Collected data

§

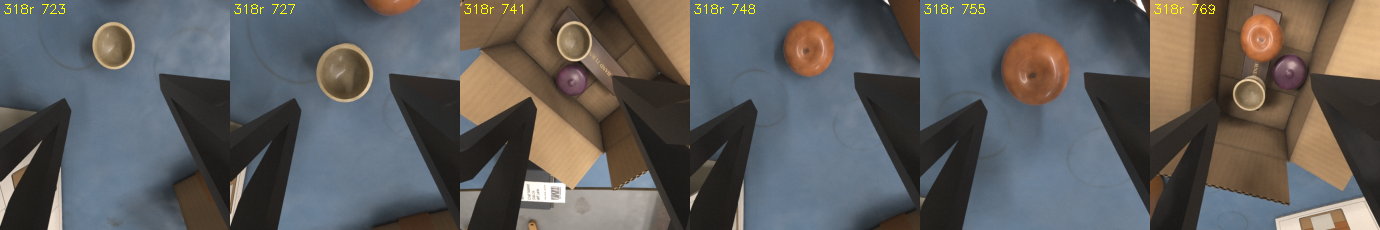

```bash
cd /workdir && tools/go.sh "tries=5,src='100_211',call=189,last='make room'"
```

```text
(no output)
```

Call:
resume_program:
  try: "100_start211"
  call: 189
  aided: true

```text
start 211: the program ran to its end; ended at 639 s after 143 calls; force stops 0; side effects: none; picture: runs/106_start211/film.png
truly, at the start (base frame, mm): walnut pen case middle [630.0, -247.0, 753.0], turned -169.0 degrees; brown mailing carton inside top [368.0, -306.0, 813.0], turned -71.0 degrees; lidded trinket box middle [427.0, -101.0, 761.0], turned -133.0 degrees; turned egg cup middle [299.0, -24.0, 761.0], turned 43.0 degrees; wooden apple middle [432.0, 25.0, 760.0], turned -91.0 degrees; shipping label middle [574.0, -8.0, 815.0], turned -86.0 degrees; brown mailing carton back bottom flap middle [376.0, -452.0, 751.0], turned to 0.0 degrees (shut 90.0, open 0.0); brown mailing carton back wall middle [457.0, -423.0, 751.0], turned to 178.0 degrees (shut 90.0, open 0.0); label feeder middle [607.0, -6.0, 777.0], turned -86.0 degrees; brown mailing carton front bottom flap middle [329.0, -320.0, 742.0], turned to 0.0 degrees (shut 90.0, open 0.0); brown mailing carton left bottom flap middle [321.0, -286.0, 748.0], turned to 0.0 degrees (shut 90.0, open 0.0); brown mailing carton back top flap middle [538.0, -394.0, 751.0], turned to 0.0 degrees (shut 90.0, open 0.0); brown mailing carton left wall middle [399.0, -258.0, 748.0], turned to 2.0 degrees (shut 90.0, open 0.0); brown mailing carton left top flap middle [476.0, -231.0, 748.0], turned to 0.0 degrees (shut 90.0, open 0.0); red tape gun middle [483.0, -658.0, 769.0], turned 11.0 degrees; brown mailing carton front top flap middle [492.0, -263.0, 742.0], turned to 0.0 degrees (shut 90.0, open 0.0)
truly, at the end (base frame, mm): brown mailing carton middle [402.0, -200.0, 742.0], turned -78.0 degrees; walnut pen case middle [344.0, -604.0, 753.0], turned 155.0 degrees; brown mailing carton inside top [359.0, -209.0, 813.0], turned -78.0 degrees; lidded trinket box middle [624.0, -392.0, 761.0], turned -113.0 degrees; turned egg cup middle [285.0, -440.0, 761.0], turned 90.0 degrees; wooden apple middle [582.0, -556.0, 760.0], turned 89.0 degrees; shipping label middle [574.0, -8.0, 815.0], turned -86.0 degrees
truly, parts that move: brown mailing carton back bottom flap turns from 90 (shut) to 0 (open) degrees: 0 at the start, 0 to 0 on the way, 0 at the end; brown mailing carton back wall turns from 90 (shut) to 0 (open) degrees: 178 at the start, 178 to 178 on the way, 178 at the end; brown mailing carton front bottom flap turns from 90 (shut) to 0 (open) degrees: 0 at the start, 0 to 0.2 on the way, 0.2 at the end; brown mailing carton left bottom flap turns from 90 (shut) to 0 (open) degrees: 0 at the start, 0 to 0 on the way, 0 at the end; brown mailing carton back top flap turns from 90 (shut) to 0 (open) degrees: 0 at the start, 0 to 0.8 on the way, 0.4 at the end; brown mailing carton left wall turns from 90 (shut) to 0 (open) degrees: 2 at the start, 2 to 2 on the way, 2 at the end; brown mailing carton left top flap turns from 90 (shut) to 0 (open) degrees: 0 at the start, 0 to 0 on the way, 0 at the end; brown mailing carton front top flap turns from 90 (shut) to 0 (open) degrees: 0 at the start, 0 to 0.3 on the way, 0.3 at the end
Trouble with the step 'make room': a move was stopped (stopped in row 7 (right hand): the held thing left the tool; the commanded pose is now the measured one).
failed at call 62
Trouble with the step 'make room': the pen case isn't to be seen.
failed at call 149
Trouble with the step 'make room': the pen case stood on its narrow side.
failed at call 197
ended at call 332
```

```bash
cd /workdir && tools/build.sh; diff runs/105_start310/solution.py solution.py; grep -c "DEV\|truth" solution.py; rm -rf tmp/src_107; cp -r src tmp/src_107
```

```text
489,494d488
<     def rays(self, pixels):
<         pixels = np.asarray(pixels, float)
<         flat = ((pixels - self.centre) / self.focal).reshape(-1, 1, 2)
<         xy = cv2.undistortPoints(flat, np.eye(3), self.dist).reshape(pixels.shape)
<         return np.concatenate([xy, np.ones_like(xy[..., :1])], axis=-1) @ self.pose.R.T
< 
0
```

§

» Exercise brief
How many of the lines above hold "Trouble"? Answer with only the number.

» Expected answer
3